One point about VM size: A Small VM instance provides approx. 100Mbps bandwidth. If BrainCredits found a performance bottleneck due to reading and writing command and event content that impacted total round-trip processing time for a large command or event, a larger VM size would have been a viable solution. However, based on testing, a Small instance provided very acceptable customer-facing performance. By keeping the VM size at Small (e.g. 1 core), the “idle-time” cost is kept to a minimum (e.g. 2 Small Web Role instances + 1 Small Worker Role instance equates to approx. $270 as a baseline monthly compute cost). Medium VMs would increase this minimum cost to about $540. It’s much more economical to scale out to multiple VM instances as needed, then scale back during less-busy time periods.
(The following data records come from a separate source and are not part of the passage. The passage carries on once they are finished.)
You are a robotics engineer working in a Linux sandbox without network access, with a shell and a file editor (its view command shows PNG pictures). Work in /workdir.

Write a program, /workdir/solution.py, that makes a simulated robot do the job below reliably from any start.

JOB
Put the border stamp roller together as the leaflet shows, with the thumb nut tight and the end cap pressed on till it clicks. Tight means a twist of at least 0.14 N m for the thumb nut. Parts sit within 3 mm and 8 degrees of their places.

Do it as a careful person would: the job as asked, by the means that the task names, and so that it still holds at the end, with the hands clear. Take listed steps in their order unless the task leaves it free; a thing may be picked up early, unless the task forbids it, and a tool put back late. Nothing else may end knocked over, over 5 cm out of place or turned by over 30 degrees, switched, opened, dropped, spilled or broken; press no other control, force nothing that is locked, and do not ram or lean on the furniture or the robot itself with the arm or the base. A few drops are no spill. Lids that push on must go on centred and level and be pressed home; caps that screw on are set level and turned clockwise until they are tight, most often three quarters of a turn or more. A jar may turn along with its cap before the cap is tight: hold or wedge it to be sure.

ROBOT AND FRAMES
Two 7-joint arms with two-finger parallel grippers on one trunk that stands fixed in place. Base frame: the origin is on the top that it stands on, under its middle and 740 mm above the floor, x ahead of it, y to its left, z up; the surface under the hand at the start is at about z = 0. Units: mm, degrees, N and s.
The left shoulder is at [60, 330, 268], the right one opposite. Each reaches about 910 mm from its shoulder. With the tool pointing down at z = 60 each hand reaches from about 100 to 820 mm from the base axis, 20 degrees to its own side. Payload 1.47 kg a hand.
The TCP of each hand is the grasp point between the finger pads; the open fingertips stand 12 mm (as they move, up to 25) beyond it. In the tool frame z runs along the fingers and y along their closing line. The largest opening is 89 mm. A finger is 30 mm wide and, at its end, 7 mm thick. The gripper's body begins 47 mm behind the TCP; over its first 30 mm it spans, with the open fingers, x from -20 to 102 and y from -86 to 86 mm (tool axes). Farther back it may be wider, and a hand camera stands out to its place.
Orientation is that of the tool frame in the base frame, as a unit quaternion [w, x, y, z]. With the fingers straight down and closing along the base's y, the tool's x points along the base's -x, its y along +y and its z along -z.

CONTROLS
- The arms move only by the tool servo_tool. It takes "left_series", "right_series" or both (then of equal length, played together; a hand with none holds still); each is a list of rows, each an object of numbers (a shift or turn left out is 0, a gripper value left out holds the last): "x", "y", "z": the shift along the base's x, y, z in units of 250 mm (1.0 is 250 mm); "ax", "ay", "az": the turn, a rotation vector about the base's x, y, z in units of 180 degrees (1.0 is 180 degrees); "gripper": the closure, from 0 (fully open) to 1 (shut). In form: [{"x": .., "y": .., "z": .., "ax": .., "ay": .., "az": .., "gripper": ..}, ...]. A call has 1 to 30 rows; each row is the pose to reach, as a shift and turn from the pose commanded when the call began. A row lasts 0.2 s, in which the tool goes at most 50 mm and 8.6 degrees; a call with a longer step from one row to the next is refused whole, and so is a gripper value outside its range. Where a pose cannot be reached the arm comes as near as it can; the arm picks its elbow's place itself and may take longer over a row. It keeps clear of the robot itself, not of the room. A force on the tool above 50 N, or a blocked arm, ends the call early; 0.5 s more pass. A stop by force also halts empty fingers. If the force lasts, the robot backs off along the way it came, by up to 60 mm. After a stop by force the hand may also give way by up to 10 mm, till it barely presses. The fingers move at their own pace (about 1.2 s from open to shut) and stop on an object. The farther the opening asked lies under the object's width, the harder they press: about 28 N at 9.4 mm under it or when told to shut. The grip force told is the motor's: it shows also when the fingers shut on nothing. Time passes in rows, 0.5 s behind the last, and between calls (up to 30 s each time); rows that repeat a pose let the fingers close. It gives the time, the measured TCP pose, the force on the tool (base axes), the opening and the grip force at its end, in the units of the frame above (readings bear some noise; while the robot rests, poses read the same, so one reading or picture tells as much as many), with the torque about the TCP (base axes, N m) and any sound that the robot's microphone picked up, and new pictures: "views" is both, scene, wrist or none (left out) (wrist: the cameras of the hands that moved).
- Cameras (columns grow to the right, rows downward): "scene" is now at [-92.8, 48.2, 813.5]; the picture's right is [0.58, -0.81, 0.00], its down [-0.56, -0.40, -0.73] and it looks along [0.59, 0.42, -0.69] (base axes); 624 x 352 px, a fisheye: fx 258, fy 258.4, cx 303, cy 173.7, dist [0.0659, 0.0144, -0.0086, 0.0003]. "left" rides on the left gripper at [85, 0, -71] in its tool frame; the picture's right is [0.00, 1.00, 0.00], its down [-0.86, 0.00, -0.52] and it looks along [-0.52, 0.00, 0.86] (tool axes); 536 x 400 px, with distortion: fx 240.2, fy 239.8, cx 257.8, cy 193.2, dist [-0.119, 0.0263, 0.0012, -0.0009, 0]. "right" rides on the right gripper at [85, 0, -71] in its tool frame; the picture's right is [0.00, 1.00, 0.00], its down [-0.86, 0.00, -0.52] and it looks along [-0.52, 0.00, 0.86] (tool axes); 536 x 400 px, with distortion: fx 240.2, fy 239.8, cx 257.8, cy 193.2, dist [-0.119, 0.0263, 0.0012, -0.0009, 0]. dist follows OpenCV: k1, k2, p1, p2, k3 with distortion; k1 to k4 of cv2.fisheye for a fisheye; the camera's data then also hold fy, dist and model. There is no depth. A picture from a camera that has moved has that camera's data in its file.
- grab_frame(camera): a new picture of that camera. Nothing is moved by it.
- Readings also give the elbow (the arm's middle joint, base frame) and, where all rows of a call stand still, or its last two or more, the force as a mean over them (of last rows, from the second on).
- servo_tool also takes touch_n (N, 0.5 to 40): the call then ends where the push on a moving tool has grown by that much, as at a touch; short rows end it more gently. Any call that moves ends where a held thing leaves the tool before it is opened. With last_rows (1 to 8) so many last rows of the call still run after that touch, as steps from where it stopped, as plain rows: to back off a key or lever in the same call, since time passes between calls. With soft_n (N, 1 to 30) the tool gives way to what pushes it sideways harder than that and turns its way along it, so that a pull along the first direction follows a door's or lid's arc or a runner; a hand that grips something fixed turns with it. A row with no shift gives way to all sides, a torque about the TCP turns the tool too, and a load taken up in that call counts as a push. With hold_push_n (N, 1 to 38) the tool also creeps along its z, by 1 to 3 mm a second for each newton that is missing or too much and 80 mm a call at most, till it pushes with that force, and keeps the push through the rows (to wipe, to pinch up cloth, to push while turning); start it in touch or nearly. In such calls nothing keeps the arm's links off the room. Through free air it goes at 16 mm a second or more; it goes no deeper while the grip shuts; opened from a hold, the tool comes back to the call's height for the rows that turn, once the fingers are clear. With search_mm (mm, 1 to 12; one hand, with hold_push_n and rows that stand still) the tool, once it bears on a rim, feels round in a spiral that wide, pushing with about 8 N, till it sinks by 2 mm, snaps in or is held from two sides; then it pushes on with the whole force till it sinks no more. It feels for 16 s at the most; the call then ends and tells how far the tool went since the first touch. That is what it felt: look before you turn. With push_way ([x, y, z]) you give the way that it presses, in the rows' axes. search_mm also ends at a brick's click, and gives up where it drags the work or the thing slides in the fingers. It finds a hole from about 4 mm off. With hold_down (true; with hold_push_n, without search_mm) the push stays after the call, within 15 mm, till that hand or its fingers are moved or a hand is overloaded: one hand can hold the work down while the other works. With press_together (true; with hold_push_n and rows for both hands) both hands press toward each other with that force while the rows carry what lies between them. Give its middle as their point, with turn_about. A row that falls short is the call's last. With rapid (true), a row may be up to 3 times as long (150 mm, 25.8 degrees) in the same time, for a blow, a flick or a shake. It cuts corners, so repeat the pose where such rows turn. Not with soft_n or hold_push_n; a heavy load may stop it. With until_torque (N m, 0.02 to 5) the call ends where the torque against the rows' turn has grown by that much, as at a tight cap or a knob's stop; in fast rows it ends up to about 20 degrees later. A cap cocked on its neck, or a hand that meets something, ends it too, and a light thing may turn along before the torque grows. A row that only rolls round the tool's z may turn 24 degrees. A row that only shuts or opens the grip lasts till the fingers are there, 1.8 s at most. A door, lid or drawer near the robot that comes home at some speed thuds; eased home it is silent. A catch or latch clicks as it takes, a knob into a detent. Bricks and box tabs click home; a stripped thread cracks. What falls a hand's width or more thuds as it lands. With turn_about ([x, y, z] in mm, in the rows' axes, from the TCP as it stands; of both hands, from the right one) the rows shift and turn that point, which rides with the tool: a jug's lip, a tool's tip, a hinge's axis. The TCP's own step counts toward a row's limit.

There are a few key points illustrated by the BrainCredits architecture:

  • Focus on End-user experience. By following a CQRS approach and handling updates asynchronously, Web response time is unaffected by long-running background processes.
  • Scalability. BrainCredits separated all background processing into a Worker Role. While it’s entirely possible to process queues asynchronously in a Web Role thread, this would impact scale-out options. With a separate Worker Role, the system may be fine-tuned to handle user-traffic and background-processing load independently.
  • Cost footprint. VM size selection is important when considering minimum run-rate. While it’s tempting to go for larger VMs, it’s often more cost-effective to choose the smallest VM size, based on memory, CPU, and network bandwidth needs. For specific details about VM sizes, see this MSDN article.

Remember that there are often several ways to solve a particular problem. Feel free to incorporate these solution patterns into your own application, improve upon it, or take a completely different approach. Feel free to share your comments and suggestions here as well!